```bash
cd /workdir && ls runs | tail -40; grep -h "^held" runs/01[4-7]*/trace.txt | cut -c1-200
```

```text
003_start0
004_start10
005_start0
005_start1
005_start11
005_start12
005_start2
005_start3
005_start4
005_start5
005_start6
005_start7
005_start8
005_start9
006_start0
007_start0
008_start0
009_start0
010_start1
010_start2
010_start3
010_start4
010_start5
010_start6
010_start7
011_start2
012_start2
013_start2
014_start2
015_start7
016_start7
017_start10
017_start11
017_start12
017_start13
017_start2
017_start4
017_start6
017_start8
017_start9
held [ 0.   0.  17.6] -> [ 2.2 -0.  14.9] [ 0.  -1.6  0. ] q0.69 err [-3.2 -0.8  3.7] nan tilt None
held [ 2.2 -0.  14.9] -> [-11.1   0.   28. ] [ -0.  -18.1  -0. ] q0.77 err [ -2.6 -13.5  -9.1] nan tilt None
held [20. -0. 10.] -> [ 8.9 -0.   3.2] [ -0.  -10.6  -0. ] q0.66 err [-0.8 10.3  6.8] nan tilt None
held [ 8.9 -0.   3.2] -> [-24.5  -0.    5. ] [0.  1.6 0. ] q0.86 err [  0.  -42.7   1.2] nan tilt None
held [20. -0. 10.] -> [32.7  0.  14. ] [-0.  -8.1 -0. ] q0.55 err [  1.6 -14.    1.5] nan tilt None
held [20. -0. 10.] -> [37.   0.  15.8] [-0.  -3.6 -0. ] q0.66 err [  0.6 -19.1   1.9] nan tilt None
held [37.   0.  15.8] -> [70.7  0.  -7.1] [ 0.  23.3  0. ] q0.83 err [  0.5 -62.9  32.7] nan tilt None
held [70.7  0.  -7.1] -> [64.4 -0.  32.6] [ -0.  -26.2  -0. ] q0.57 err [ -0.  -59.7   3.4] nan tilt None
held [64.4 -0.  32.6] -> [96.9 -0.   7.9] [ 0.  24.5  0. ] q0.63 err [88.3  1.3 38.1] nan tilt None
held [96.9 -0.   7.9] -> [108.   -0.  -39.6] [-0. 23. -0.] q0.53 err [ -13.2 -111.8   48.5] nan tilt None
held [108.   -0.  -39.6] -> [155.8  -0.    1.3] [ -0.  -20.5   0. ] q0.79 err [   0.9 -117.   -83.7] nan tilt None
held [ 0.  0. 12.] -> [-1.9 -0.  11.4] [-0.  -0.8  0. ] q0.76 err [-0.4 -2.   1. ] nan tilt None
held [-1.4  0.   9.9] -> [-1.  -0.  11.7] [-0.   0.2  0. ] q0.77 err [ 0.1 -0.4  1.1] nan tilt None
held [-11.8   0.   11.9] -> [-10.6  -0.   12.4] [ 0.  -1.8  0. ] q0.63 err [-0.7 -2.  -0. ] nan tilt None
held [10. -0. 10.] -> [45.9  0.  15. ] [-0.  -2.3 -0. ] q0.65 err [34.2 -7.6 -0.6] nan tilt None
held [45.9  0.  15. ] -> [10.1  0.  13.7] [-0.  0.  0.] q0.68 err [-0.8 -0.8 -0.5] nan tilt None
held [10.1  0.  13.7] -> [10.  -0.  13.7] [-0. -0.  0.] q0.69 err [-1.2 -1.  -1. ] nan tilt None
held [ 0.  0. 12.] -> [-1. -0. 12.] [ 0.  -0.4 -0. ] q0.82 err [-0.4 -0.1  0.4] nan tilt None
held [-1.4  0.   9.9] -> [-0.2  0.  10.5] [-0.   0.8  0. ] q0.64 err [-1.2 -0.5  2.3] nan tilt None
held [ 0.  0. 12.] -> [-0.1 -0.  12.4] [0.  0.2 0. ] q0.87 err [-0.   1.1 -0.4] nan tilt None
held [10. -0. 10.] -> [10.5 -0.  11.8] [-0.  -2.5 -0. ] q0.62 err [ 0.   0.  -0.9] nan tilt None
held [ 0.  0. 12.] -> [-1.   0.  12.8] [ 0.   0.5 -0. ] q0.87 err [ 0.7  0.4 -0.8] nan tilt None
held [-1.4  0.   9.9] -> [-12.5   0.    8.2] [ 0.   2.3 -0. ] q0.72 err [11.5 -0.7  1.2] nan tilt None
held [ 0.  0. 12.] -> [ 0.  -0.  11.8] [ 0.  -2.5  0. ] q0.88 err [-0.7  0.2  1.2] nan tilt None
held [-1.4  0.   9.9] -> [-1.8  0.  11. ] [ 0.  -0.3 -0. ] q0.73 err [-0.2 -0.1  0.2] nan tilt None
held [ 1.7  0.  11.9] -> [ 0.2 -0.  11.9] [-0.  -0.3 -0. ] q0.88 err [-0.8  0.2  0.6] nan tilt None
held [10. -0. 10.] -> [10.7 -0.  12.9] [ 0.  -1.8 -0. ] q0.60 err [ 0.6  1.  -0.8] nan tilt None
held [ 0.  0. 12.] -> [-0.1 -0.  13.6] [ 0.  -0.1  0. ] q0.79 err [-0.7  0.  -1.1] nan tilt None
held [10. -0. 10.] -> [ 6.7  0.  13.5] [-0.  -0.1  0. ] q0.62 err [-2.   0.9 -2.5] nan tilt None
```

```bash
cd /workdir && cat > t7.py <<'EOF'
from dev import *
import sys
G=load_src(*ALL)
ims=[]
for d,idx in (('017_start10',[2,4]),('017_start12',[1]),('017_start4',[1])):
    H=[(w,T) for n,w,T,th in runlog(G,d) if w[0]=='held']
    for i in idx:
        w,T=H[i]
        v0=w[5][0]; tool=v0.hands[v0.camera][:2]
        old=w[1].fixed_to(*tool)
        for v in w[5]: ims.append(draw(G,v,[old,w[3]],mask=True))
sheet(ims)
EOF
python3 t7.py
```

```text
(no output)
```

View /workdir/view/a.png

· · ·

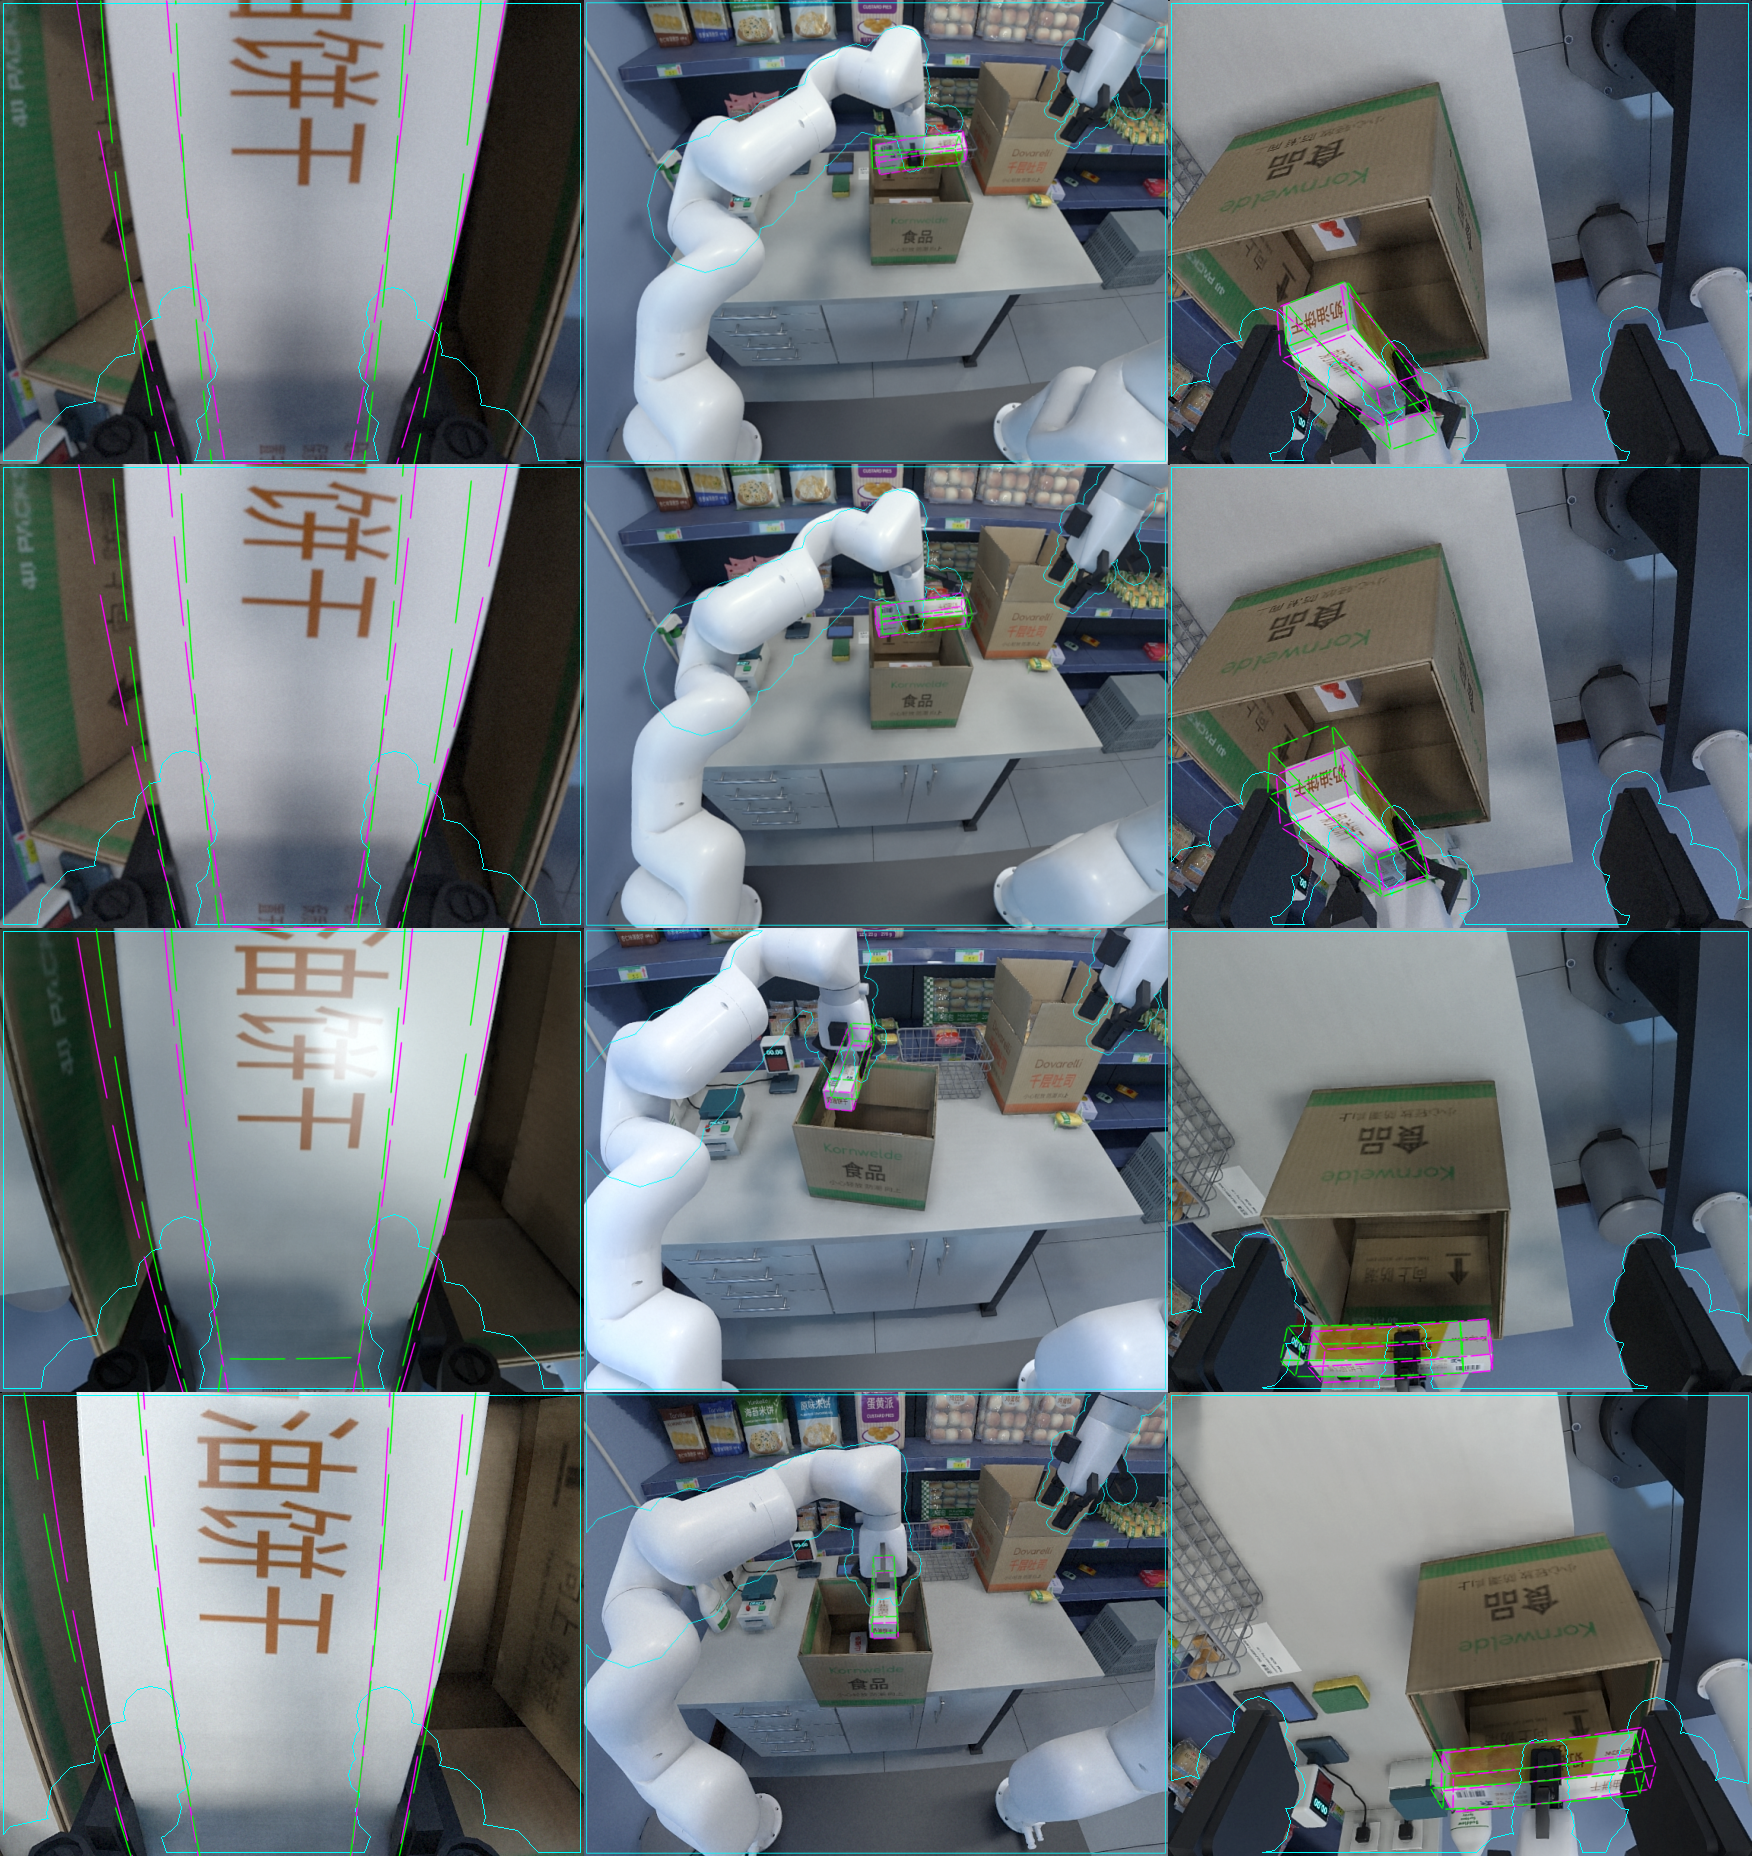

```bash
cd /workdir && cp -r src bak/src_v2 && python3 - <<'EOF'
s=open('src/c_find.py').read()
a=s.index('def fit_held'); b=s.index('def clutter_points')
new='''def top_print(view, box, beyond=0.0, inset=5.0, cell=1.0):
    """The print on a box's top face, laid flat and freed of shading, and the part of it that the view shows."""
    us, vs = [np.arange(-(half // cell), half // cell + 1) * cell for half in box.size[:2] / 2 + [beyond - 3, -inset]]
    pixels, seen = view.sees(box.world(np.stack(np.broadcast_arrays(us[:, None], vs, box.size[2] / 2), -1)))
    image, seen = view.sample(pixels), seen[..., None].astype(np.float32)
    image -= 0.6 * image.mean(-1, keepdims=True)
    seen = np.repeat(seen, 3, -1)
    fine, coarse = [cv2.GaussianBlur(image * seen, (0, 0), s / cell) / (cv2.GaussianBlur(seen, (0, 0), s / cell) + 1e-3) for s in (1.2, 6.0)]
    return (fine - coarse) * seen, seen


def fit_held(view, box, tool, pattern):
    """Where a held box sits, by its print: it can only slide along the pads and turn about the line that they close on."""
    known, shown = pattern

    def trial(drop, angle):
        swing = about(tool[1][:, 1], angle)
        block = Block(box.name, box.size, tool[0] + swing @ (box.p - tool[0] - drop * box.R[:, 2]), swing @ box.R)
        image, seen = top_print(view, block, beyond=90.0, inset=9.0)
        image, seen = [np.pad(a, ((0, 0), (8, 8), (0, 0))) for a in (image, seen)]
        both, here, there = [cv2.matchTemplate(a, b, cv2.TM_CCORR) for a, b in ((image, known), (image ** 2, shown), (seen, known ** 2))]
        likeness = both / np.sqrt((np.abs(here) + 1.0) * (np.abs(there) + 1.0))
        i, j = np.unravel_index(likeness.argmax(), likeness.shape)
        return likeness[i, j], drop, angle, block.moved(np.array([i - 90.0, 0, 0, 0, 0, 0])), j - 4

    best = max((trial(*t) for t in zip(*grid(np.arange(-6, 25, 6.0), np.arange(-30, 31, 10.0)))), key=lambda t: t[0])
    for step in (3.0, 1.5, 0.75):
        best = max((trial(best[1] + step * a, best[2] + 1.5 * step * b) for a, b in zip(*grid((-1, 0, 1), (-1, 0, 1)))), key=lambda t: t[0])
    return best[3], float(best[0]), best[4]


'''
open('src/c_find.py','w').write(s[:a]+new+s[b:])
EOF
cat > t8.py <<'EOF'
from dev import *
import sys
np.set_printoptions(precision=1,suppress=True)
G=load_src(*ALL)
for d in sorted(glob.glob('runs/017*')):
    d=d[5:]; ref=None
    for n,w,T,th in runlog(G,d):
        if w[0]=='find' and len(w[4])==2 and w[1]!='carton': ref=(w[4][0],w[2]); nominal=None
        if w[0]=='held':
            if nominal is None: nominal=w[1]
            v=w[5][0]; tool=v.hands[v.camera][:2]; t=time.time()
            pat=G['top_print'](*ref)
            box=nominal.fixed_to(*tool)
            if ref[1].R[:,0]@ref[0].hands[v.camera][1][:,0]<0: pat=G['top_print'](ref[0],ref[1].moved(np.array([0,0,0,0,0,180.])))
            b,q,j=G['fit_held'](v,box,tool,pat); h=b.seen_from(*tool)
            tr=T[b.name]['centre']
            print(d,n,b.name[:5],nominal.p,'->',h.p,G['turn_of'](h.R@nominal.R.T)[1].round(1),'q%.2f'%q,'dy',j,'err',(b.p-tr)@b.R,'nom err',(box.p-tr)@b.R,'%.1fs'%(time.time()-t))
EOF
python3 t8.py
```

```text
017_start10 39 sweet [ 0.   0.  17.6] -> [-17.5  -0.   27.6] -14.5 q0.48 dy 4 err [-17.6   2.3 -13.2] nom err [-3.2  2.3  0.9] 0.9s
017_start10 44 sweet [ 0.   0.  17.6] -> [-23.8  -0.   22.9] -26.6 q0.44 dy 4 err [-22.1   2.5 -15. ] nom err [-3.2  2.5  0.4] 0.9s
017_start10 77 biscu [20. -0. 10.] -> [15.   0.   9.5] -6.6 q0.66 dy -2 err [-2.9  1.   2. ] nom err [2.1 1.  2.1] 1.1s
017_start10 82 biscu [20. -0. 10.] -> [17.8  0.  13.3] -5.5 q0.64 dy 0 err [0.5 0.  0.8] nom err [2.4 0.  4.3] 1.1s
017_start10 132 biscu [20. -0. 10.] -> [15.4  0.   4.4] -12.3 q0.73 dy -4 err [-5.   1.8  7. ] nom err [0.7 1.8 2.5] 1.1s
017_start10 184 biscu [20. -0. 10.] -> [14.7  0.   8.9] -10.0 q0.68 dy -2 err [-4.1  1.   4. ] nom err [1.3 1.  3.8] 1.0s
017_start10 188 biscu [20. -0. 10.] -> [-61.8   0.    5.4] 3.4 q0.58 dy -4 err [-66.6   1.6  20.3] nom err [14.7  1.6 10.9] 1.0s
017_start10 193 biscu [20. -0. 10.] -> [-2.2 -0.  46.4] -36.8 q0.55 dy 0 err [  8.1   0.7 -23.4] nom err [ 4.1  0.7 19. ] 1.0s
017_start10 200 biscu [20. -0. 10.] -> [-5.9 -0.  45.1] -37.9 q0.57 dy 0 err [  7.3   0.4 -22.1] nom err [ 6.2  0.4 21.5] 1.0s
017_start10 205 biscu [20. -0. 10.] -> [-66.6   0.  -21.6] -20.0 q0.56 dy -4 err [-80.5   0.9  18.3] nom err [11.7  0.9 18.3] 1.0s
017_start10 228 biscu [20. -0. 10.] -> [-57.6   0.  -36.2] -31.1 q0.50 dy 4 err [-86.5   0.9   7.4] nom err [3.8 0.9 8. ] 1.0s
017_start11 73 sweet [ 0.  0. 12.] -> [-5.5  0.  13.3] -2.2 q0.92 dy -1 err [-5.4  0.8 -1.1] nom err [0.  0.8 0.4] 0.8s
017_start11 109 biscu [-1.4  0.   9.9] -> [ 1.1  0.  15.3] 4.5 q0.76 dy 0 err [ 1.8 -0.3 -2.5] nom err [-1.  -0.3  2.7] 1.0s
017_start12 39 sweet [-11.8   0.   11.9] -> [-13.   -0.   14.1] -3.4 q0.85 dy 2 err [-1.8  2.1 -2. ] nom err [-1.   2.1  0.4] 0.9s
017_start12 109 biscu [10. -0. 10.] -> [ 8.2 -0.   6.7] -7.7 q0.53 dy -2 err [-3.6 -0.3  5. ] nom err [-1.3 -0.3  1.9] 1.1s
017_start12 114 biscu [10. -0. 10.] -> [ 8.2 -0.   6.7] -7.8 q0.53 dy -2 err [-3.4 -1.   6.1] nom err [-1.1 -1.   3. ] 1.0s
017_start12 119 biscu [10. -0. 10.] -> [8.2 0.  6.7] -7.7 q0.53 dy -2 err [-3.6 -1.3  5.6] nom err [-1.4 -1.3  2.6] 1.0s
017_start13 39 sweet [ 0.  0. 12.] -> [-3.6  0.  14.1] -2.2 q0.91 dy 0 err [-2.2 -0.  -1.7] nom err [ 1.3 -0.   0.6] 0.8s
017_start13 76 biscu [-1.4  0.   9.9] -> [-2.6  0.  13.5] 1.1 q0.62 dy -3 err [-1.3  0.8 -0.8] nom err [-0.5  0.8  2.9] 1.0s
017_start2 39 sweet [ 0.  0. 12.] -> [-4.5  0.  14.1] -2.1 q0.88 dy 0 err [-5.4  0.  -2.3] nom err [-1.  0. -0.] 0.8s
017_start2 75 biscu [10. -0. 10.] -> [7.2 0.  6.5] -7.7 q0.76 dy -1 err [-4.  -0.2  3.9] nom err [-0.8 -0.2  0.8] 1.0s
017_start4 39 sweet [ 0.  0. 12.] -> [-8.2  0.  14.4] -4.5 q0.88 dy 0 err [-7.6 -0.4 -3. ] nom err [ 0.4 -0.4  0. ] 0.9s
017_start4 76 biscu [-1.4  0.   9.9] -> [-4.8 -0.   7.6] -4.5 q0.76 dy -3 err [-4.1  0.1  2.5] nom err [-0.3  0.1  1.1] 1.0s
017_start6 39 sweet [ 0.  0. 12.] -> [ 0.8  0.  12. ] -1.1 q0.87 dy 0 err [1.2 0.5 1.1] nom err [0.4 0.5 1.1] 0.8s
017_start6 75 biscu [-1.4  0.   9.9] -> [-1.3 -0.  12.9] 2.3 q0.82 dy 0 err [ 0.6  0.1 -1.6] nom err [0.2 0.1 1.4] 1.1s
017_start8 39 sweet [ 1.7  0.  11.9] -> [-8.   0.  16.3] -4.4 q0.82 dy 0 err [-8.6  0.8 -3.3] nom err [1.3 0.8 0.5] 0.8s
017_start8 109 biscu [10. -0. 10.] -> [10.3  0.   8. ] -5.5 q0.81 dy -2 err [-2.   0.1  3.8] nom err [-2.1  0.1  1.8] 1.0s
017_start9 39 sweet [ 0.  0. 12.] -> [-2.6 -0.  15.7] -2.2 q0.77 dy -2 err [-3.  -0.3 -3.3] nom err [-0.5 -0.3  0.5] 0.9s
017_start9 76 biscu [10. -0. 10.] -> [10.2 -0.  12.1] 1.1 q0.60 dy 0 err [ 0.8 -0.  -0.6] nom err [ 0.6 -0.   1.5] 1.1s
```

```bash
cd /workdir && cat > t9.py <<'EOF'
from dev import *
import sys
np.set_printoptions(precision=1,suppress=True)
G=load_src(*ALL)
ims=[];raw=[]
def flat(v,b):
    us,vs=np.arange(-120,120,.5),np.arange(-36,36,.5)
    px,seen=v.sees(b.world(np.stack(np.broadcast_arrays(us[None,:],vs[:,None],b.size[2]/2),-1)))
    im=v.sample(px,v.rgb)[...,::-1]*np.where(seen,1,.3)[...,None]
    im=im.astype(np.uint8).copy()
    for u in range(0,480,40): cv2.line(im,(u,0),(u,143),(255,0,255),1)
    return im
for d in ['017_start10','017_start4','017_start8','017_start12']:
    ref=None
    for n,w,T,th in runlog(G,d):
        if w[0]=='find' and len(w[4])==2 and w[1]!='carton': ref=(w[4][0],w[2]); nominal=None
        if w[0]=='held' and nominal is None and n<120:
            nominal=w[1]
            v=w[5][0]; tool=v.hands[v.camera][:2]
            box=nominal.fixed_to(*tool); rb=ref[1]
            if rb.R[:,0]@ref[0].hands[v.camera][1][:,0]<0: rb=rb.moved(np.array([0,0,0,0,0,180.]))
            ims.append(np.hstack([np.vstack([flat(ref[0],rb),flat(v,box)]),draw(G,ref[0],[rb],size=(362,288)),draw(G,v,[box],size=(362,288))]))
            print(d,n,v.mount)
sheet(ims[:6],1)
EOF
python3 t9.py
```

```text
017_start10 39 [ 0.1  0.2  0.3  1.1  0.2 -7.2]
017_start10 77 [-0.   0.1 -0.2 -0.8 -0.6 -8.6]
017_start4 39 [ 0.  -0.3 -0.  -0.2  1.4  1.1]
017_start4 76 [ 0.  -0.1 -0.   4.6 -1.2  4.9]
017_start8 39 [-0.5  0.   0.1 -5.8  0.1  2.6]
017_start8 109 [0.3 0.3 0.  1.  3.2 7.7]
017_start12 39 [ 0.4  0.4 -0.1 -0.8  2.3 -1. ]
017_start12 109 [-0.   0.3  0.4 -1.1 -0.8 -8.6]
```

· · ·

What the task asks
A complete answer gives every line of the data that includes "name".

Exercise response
        block = Block(box.name, box.size, tool[0] + swing @ (box.p - tool[0] - drop * box.R[:, 2]), swing @ box.R)
            tr=T[b.name]['centre']
            print(d,n,b.name[:5],nominal.p,'->',h.p,G['turn_of'](h.R@nominal.R.T)[1].round(1),'q%.2f'%q,'dy',j,'err',(b.p-tr)@b.R,'nom err',(box.p-tr)@b.R,'%.1fs'%(time.time()-t))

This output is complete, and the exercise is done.